Conte in Vietnam, non solo l’export dietro il viaggio e le orme di Enrico LettaIl premier Conte in tribuna durante la sua visita in Vietnam

La visita del premier Conte Magnificato dal centro studi Arel, il tour è in effetti una delle poche scelte sensate del governo

Pubblicato più di 5 anni faEdizione del 7 giugno 2019

Se come sostiene una recente pubblicazione di Arel – il centro studi fondato da Nino Andreatta – il Vietnam è «un laboratorio di successo» dove testare quel che resta della vivacità imprenditoriale italiana, il viaggio di Conte potrebbe essere una delle poche scelte sensate di un’amministrazione ormai nota solo per i litigi, la disumanità e i voltafaccia.

I dati lo confermano: le nostre esportazioni in Vietnam hanno registrato nel 2018, stima la Farnesina, un aumento dell’11,16%, per un totale di 1,3 miliardi di euro, il che fa del Belpaese il secondo esportatore europeo dopo la Germania. Le oltre 100 aziende italiane hanno investito lì quasi 350 milioni di euro con una novantina di progetti, specie nel settore manifatturiero ma anche in quello dei macchinari, delle infrastrutture e delle rinnovabili. Il Vietnam ha diversi vantaggi: una legislazione per l’estero con scarsi «lacciuoli», sconti per chi investe e una manodopera a basso costo che ha tra l’altro la grande qualità di non protestare.

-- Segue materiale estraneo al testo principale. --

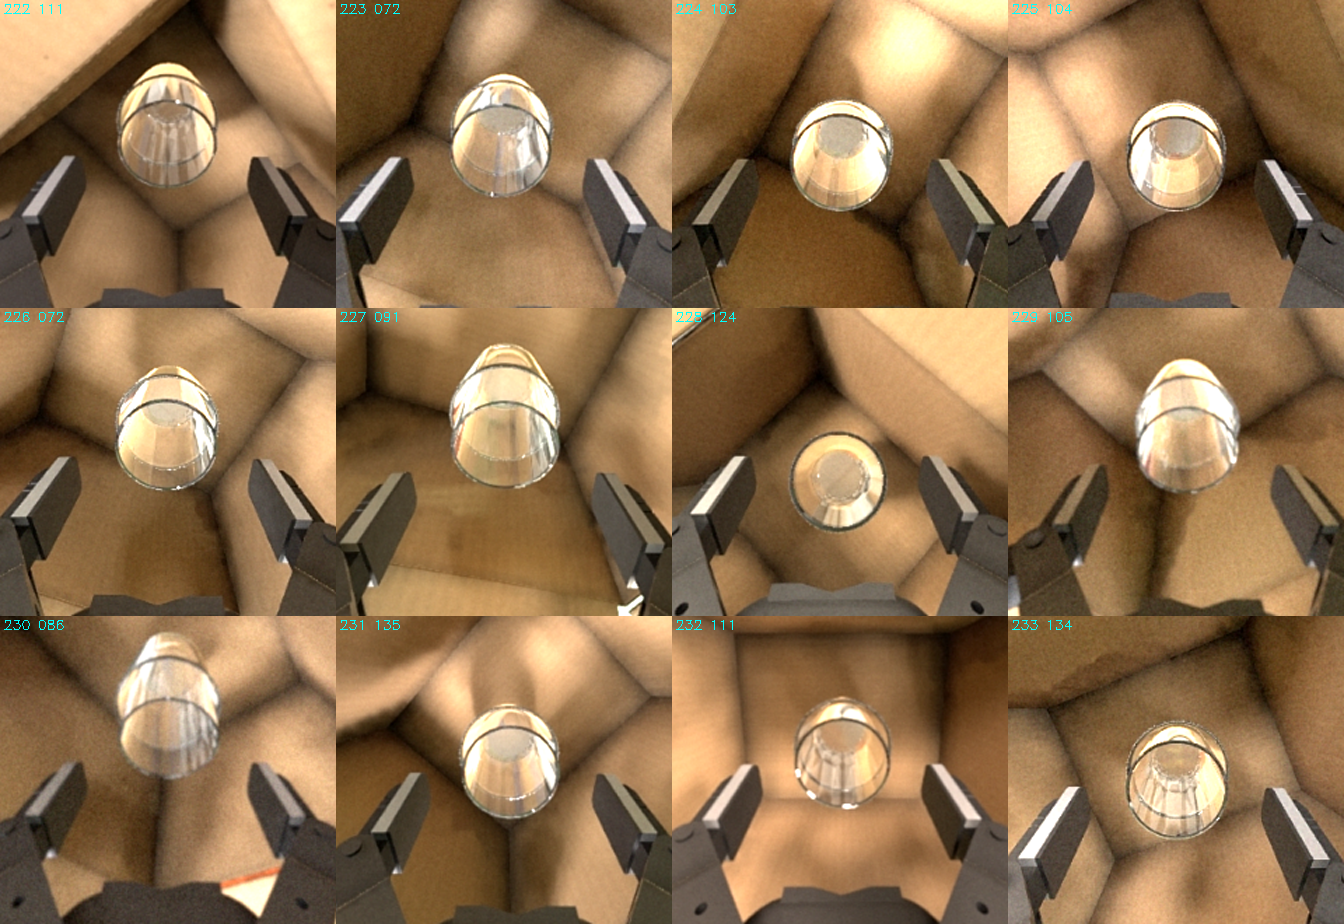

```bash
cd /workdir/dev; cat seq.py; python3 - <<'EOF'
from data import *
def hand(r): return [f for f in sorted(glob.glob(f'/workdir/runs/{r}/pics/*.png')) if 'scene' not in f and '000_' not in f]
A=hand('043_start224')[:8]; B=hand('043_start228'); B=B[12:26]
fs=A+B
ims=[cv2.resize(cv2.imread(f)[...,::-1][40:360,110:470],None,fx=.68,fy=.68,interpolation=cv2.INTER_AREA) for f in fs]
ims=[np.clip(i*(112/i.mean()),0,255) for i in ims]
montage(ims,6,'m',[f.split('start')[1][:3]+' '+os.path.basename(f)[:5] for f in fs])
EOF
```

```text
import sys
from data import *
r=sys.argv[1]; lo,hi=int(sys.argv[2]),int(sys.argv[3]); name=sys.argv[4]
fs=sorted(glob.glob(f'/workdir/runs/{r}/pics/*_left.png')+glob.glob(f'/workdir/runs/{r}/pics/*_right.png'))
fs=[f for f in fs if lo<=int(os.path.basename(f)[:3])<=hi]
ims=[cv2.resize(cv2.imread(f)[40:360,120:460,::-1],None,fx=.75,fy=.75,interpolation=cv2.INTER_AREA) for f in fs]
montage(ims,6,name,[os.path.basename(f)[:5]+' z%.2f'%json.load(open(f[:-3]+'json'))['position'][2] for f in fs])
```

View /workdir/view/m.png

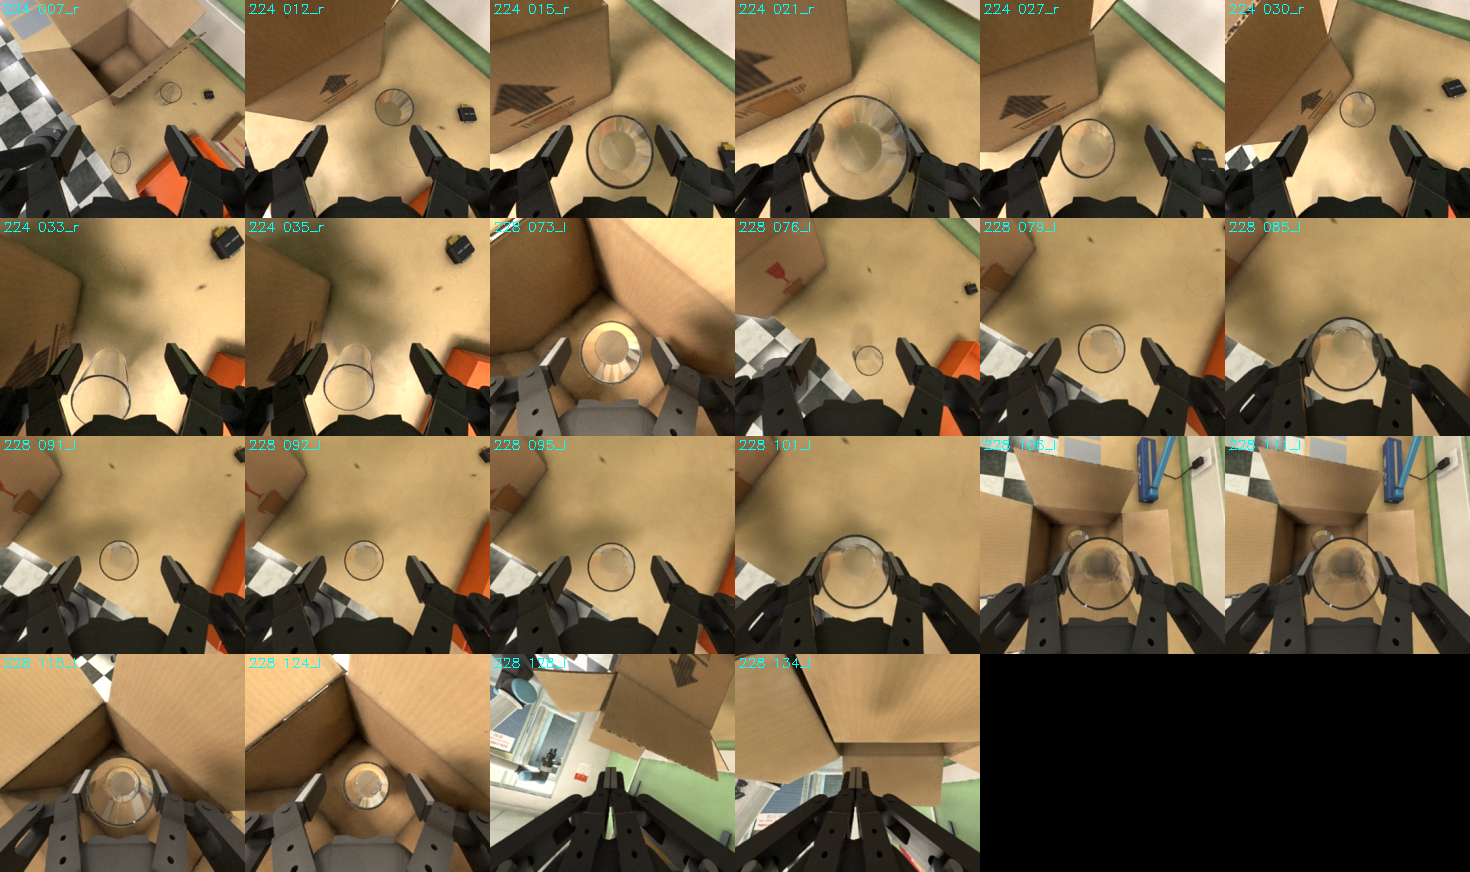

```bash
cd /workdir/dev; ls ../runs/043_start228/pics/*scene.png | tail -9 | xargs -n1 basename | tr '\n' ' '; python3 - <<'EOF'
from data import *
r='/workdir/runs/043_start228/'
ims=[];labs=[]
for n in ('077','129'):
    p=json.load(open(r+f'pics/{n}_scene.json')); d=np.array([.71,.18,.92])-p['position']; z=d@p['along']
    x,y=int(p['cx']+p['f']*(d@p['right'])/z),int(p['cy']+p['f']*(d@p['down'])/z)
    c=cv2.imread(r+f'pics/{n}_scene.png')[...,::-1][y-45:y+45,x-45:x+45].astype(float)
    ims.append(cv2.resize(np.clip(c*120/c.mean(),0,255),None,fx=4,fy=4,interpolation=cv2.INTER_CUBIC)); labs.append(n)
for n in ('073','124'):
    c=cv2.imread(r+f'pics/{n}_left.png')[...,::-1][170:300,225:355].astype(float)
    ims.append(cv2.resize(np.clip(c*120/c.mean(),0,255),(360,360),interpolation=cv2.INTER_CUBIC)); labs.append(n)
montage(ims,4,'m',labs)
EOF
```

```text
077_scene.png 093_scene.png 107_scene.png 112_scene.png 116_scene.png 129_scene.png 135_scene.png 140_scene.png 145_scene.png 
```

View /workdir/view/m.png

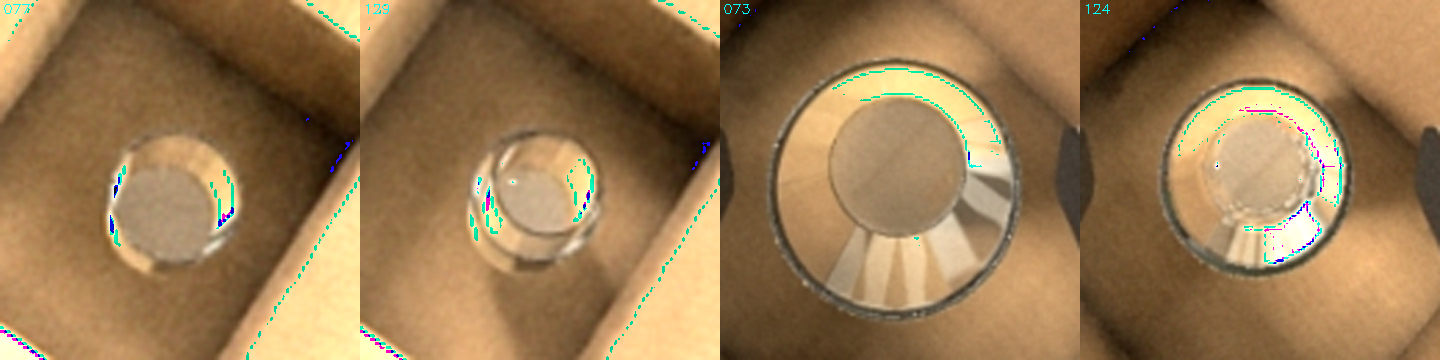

È un piccolo paradiso dove scalpitano giapponesi e tedeschi ma soprattutto i vecchi storici nemici: Stati Uniti e Cina. I vietnamiti (come cinesi e americani) sono pragmatici e la memorie delle guerre (con gli uni e con gli altri) è roba che si può dimenticare in un Paese per forza giovane dove l’eredità della “guerra americana”- come la chiamano qui – si vede non solo nel lascito di diossina dell’agente Orange ma anche in una popolazione giovane (un terzo dei suoi 90 milioni è sotto i trent’anni) che con la nascita delle riforme del libero mercato iniziate nel 1986 (Doi Moi) ha tradotto in vietnamita il capitalismo autoritario inaugurato da Deng con lo sdoganamento della possibilità – «gloriosa» – di arricchirsi.

L’Italia ha capito un po’ di ritardo che il secolo dell’Asia era già iniziato da un pezzo, che la lontananza geografica si sarebbe sempre più ridotta e che quegli straccioni sarebbero diventate tigri pimpanti. Abbiamo un’ambasciata ad Hanoi e a Bangkok. Non a Phnom Penh e Vientiane. Ma il povero Conte, con la controversa firma degli accordi con Pechino e ora col suo viaggio vietnamita, ha centrato uno dei pochi obiettivi di un governo che sarà ricordato soprattutto per i numerosi buchi nell’acqua. Sfrutta con saggezza le poche scelte intelligenti di politica asiatica tra cui il riconoscimento del Vietnam del Nord nel 1973 (col solo voto contrario – guarda guarda – del Msi), dopo gli accordi di Parigi ma due anni prima della vera e propria fine della guerra. Un gesto apprezzato (spinto da comunisti e socialisti) perché fino ad allora parlavamo solo col governo golpista di Saigon.

Quell’apertura – che si riflette ancora oggi sui rapporti tra i due Paesi – aveva anche altri precedenti: le imponenti manifestazioni a sostegno del Vietnam (i cui striscioni campeggiano nel museo della guerra di Città Ho Chi Minh) e quel che fecero i camalli genovesi che – lo ricordava il manifesto qualche giorno fa – bloccarono l’attracco delle navi americane e, ancora, ne inviarono una – l’ “Australe” – carica di viveri e medicinali al porto vietnamita di Hai Phong. Certe cose non si dimenticano.